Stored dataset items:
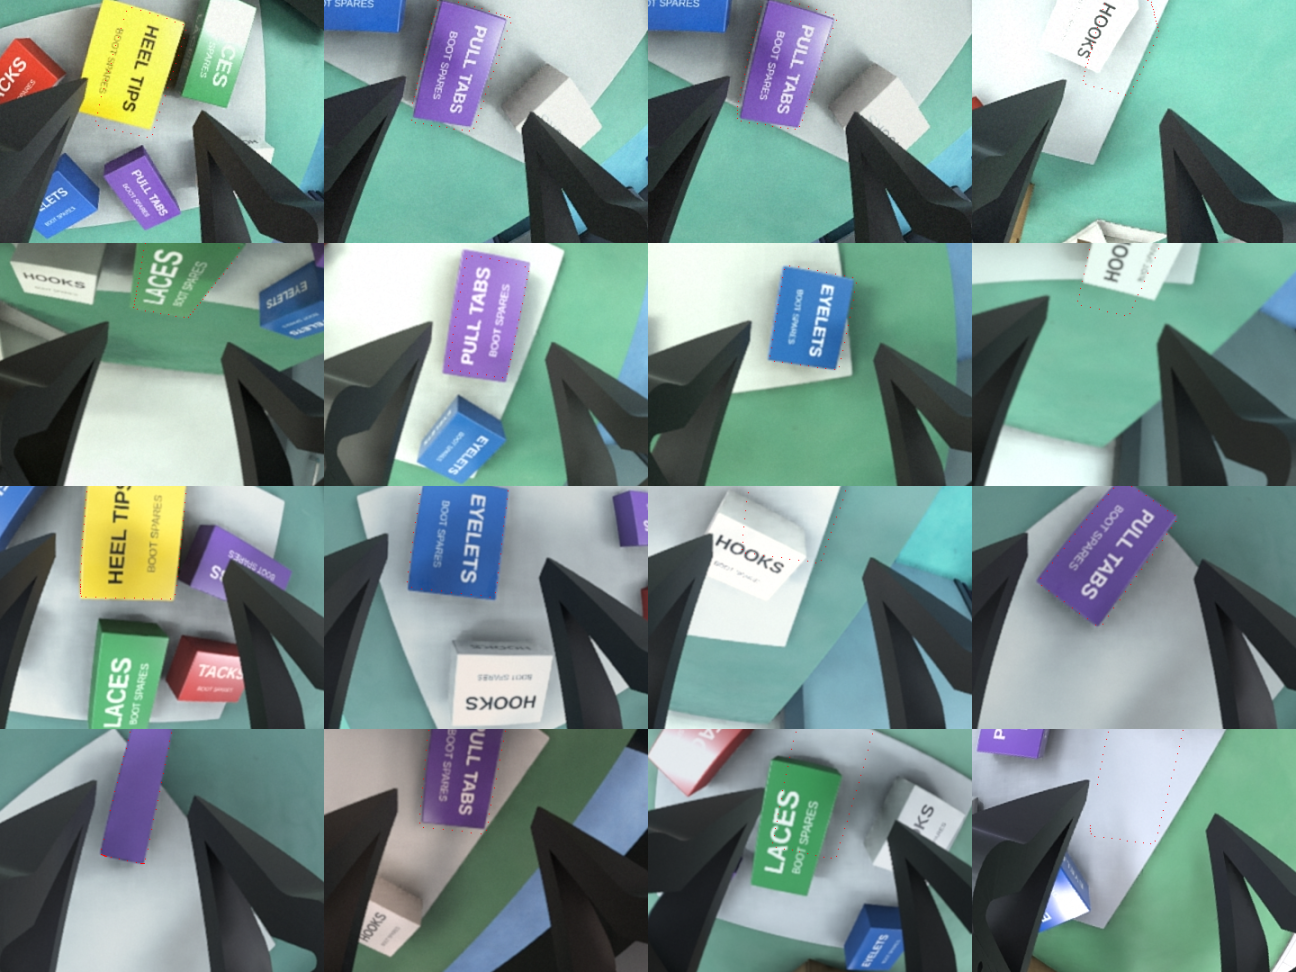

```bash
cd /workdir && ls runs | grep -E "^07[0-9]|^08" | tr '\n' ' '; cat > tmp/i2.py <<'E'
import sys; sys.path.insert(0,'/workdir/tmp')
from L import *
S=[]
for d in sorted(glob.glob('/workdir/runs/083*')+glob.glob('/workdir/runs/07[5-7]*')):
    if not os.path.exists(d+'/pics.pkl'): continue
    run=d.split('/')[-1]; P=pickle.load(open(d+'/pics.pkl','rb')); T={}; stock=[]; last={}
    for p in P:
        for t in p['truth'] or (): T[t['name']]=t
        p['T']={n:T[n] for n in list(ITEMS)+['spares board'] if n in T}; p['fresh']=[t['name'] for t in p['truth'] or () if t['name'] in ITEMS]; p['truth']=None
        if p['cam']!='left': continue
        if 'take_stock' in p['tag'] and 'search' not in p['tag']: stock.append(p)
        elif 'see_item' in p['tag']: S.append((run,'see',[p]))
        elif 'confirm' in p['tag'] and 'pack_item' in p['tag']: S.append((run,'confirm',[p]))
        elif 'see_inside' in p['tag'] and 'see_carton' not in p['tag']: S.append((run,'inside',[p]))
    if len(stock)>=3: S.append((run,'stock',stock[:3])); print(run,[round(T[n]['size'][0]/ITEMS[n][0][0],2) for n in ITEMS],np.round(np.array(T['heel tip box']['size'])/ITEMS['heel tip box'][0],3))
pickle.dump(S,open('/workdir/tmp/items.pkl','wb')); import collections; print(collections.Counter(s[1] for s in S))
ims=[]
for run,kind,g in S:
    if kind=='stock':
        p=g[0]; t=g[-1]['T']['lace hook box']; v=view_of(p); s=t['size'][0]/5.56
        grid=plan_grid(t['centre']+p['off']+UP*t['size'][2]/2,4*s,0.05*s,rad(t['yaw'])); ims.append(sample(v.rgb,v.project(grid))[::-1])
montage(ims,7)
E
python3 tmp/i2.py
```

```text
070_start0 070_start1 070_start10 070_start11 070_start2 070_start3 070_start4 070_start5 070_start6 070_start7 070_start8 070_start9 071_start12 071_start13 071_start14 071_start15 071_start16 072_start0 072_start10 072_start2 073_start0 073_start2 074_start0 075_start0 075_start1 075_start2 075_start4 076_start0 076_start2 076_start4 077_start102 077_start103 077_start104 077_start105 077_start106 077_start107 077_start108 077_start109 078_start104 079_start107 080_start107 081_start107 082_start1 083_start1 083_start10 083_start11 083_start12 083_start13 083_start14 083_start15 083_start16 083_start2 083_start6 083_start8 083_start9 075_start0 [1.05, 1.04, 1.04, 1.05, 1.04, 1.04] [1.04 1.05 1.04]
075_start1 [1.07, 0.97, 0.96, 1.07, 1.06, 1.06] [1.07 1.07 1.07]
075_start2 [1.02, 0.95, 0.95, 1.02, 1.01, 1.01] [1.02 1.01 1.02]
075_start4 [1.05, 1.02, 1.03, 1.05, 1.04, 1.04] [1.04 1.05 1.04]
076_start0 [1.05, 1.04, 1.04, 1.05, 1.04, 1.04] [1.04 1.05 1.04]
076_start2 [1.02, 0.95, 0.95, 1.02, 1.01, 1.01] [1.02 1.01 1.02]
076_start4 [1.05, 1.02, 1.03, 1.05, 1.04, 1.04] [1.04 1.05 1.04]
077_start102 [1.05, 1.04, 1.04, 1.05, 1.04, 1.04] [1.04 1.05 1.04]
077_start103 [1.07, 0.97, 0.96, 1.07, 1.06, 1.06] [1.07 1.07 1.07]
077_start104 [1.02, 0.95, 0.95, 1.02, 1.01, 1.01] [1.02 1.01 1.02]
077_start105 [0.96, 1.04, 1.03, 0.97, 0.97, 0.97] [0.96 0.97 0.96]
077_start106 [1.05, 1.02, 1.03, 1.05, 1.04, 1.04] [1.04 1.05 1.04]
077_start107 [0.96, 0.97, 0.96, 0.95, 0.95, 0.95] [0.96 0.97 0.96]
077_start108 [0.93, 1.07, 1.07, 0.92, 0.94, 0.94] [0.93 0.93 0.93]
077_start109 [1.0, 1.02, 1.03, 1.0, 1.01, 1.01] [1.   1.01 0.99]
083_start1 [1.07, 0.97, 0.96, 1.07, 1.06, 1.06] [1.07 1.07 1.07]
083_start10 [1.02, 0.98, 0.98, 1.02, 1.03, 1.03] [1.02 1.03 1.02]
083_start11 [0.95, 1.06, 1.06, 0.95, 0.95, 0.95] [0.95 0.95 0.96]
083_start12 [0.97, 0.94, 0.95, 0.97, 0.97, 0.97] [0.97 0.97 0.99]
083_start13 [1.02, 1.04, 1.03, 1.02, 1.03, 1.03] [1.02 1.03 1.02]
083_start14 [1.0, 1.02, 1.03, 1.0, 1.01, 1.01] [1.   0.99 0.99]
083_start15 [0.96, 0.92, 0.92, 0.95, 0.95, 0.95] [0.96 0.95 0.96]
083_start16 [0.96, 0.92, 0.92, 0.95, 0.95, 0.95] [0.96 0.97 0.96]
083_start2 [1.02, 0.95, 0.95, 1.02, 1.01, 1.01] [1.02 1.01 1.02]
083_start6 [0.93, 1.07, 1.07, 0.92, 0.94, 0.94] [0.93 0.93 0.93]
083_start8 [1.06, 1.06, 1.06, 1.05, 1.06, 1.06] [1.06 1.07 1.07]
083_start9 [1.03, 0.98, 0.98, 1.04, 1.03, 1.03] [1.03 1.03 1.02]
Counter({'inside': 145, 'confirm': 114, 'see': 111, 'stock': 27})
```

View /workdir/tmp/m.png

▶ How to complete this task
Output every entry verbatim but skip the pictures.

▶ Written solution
```bash
cd /workdir && ls runs | grep -E "^07[0-9]|^08" | tr '\n' ' '; cat > tmp/i2.py <<'E'
import sys; sys.path.insert(0,'/workdir/tmp')
from L import *
S=[]
for d in sorted(glob.glob('/workdir/runs/083*')+glob.glob('/workdir/runs/07[5-7]*')):
    if not os.path.exists(d+'/pics.pkl'): continue
    run=d.split('/')[-1]; P=pickle.load(open(d+'/pics.pkl','rb')); T={}; stock=[]; last={}
    for p in P:
        for t in p['truth'] or (): T[t['name']]=t
        p['T']={n:T[n] for n in list(ITEMS)+['spares board'] if n in T}; p['fresh']=[t['name'] for t in p['truth'] or () if t['name'] in ITEMS]; p['truth']=None
        if p['cam']!='left': continue
        if 'take_stock' in p['tag'] and 'search' not in p['tag']: stock.append(p)
        elif 'see_item' in p['tag']: S.append((run,'see',[p]))
        elif 'confirm' in p['tag'] and 'pack_item' in p['tag']: S.append((run,'confirm',[p]))
        elif 'see_inside' in p['tag'] and 'see_carton' not in p['tag']: S.append((run,'inside',[p]))
    if len(stock)>=3: S.append((run,'stock',stock[:3])); print(run,[round(T[n]['size'][0]/ITEMS[n][0][0],2) for n in ITEMS],np.round(np.array(T['heel tip box']['size'])/ITEMS['heel tip box'][0],3))
pickle.dump(S,open('/workdir/tmp/items.pkl','wb')); import collections; print(collections.Counter(s[1] for s in S))
ims=[]
for run,kind,g in S:
    if kind=='stock':
        p=g[0]; t=g[-1]['T']['lace hook box']; v=view_of(p); s=t['size'][0]/5.56
        grid=plan_grid(t['centre']+p['off']+UP*t['size'][2]/2,4*s,0.05*s,rad(t['yaw'])); ims.append(sample(v.rgb,v.project(grid))[::-1])
montage(ims,7)
E
python3 tmp/i2.py
```

```text
070_start0 070_start1 070_start10 070_start11 070_start2 070_start3 070_start4 070_start5 070_start6 070_start7 070_start8 070_start9 071_start12 071_start13 071_start14 071_start15 071_start16 072_start0 072_start10 072_start2 073_start0 073_start2 074_start0 075_start0 075_start1 075_start2 075_start4 076_start0 076_start2 076_start4 077_start102 077_start103 077_start104 077_start105 077_start106 077_start107 077_start108 077_start109 078_start104 079_start107 080_start107 081_start107 082_start1 083_start1 083_start10 083_start11 083_start12 083_start13 083_start14 083_start15 083_start16 083_start2 083_start6 083_start8 083_start9 075_start0 [1.05, 1.04, 1.04, 1.05, 1.04, 1.04] [1.04 1.05 1.04]
075_start1 [1.07, 0.97, 0.96, 1.07, 1.06, 1.06] [1.07 1.07 1.07]
075_start2 [1.02, 0.95, 0.95, 1.02, 1.01, 1.01] [1.02 1.01 1.02]
075_start4 [1.05, 1.02, 1.03, 1.05, 1.04, 1.04] [1.04 1.05 1.04]
076_start0 [1.05, 1.04, 1.04, 1.05, 1.04, 1.04] [1.04 1.05 1.04]
076_start2 [1.02, 0.95, 0.95, 1.02, 1.01, 1.01] [1.02 1.01 1.02]
076_start4 [1.05, 1.02, 1.03, 1.05, 1.04, 1.04] [1.04 1.05 1.04]
077_start102 [1.05, 1.04, 1.04, 1.05, 1.04, 1.04] [1.04 1.05 1.04]
077_start103 [1.07, 0.97, 0.96, 1.07, 1.06, 1.06] [1.07 1.07 1.07]
077_start104 [1.02, 0.95, 0.95, 1.02, 1.01, 1.01] [1.02 1.01 1.02]
077_start105 [0.96, 1.04, 1.03, 0.97, 0.97, 0.97] [0.96 0.97 0.96]
077_start106 [1.05, 1.02, 1.03, 1.05, 1.04, 1.04] [1.04 1.05 1.04]
077_start107 [0.96, 0.97, 0.96, 0.95, 0.95, 0.95] [0.96 0.97 0.96]
077_start108 [0.93, 1.07, 1.07, 0.92, 0.94, 0.94] [0.93 0.93 0.93]
077_start109 [1.0, 1.02, 1.03, 1.0, 1.01, 1.01] [1.   1.01 0.99]
083_start1 [1.07, 0.97, 0.96, 1.07, 1.06, 1.06] [1.07 1.07 1.07]
083_start10 [1.02, 0.98, 0.98, 1.02, 1.03, 1.03] [1.02 1.03 1.02]
083_start11 [0.95, 1.06, 1.06, 0.95, 0.95, 0.95] [0.95 0.95 0.96]
083_start12 [0.97, 0.94, 0.95, 0.97, 0.97, 0.97] [0.97 0.97 0.99]
083_start13 [1.02, 1.04, 1.03, 1.02, 1.03, 1.03] [1.02 1.03 1.02]
083_start14 [1.0, 1.02, 1.03, 1.0, 1.01, 1.01] [1.   0.99 0.99]
083_start15 [0.96, 0.92, 0.92, 0.95, 0.95, 0.95] [0.96 0.95 0.96]
083_start16 [0.96, 0.92, 0.92, 0.95, 0.95, 0.95] [0.96 0.97 0.96]
083_start2 [1.02, 0.95, 0.95, 1.02, 1.01, 1.01] [1.02 1.01 1.02]
083_start6 [0.93, 1.07, 1.07, 0.92, 0.94, 0.94] [0.93 0.93 0.93]
083_start8 [1.06, 1.06, 1.06, 1.05, 1.06, 1.06] [1.06 1.07 1.07]
083_start9 [1.03, 0.98, 0.98, 1.04, 1.03, 1.03] [1.03 1.03 1.02]
Counter({'inside': 145, 'confirm': 114, 'see': 111, 'stock': 27})
```

View /workdir/tmp/m.png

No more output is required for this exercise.